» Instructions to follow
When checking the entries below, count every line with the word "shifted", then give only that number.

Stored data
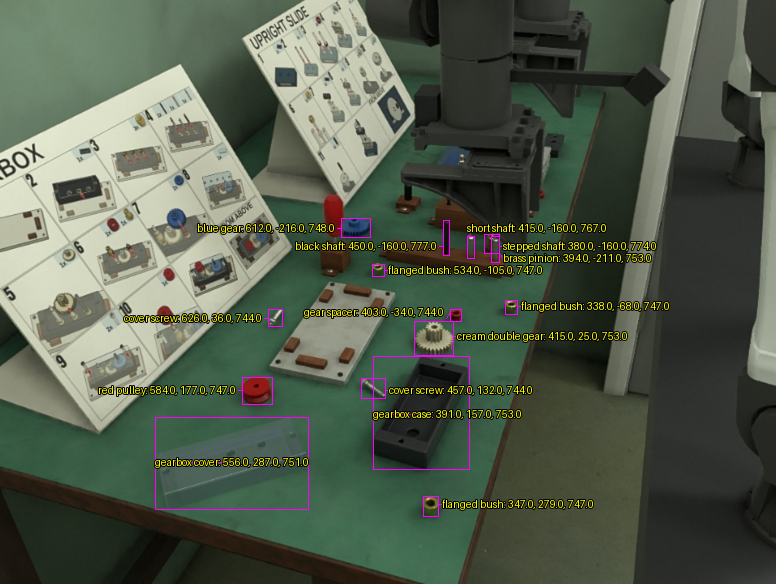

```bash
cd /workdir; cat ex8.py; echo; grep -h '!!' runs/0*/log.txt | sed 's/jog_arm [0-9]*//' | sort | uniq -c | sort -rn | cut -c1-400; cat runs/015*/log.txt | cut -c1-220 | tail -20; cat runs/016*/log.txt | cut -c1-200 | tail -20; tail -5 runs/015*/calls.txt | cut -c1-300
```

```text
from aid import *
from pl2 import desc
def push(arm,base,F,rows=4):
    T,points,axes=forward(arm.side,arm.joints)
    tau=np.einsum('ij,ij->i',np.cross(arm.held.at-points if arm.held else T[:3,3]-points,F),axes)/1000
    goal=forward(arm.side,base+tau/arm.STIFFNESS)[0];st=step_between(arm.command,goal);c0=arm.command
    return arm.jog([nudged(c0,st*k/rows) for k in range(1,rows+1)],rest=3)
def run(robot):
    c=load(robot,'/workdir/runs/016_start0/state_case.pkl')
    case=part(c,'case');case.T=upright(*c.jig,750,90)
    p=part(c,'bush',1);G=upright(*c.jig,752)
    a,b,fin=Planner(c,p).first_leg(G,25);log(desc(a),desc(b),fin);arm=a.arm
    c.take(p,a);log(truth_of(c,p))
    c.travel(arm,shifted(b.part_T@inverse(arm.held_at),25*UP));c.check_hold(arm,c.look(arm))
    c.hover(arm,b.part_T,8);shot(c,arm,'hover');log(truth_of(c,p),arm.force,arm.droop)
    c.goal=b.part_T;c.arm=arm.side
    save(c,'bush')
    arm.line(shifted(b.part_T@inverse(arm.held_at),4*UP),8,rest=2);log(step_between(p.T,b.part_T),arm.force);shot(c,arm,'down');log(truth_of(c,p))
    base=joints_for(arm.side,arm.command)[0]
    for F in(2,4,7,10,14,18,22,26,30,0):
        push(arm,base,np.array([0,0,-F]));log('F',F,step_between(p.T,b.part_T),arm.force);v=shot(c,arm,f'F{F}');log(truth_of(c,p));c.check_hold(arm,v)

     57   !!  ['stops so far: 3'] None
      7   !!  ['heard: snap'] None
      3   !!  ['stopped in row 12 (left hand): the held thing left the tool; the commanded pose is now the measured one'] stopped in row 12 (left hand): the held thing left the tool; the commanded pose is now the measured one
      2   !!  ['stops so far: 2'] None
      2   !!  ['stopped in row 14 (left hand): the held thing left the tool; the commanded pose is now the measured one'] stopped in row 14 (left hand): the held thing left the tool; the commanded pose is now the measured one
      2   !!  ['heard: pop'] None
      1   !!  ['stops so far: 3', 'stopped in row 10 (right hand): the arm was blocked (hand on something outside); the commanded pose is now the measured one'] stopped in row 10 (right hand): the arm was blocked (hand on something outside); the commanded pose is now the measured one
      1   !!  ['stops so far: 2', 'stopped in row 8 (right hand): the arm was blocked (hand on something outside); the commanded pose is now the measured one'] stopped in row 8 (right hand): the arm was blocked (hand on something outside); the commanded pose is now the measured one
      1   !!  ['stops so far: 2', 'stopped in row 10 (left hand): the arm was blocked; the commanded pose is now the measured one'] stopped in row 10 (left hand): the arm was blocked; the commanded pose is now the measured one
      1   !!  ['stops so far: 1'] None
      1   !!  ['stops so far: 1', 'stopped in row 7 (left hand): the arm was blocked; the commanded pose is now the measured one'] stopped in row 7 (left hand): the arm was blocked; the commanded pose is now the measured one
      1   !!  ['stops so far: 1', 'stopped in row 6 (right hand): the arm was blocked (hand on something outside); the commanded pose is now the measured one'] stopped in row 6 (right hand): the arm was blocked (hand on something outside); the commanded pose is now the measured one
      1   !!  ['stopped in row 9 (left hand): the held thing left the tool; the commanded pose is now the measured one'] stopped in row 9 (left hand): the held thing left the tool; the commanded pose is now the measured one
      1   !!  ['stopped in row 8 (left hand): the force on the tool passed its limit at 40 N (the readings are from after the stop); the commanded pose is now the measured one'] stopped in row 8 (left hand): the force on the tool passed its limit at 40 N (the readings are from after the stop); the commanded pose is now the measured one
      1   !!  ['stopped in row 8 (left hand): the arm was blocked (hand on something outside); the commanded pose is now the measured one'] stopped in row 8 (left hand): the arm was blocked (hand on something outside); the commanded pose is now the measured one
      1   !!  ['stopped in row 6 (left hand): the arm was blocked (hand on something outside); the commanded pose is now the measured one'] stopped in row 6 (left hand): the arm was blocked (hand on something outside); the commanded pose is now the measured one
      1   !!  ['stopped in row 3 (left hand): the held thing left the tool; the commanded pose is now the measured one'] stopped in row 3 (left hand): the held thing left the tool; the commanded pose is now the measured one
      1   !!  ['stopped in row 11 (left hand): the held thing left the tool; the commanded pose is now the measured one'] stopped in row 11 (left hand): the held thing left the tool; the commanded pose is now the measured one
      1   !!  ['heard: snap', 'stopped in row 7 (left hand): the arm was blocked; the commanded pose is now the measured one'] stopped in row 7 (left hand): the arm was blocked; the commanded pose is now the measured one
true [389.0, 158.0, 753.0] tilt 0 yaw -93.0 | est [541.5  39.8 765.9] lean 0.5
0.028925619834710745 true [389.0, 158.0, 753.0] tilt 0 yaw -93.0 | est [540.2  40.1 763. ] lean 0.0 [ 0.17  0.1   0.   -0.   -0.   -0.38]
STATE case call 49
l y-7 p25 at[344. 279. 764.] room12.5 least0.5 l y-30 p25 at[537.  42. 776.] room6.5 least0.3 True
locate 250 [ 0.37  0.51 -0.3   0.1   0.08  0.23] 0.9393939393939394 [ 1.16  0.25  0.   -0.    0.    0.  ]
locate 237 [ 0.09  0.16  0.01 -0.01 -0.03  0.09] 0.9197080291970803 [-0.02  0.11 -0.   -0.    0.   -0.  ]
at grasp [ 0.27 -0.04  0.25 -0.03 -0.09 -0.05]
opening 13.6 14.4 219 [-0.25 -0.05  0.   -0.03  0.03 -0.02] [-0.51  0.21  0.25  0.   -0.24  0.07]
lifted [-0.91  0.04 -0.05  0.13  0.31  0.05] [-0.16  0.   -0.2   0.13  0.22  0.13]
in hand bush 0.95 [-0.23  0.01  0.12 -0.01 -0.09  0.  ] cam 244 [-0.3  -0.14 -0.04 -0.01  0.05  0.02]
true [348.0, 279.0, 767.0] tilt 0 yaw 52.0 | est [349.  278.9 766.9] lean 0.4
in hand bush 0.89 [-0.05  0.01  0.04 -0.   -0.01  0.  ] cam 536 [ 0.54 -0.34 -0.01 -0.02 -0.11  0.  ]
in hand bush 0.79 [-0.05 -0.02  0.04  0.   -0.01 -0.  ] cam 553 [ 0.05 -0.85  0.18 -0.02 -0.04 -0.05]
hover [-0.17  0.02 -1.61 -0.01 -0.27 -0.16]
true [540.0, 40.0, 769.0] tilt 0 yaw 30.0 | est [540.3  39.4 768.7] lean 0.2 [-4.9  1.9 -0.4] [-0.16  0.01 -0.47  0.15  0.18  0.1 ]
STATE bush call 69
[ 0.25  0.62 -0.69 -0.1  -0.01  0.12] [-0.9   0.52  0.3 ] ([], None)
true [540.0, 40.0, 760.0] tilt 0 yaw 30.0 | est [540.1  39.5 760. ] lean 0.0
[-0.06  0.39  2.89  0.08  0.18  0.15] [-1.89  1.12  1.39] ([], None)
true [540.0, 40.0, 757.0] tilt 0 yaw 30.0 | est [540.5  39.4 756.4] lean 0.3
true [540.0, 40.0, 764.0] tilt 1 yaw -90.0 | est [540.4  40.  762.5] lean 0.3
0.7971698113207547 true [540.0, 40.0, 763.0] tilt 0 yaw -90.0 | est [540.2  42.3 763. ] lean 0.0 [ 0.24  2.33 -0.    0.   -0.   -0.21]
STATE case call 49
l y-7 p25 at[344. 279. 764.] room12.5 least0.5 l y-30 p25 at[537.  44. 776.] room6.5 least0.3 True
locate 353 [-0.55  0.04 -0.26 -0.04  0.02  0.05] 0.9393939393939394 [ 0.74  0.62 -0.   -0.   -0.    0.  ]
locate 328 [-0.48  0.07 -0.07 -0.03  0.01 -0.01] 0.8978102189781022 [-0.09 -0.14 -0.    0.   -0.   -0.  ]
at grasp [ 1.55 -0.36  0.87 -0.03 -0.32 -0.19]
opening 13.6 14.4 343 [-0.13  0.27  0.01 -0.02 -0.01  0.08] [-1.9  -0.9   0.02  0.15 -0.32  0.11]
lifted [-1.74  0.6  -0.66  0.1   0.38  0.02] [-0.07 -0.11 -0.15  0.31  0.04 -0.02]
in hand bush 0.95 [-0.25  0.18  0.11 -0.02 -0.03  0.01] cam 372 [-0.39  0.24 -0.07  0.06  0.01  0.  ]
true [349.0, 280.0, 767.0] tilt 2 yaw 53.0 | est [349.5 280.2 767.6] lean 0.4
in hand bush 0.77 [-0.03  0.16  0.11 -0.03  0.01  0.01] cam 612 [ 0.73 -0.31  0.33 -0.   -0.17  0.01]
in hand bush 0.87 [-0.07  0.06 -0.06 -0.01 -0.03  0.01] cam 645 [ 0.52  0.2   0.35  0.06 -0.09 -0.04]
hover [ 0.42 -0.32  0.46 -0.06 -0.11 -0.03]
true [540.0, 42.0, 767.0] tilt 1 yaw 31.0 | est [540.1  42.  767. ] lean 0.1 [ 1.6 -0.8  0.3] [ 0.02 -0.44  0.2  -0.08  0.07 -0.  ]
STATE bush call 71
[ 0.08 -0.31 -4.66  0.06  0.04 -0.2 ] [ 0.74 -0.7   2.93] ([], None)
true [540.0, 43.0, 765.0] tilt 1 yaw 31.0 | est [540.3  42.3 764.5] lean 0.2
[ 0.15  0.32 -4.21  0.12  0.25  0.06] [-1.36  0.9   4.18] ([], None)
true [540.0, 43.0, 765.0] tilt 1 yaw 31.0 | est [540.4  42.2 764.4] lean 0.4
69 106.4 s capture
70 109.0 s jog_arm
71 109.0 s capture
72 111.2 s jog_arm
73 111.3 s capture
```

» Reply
2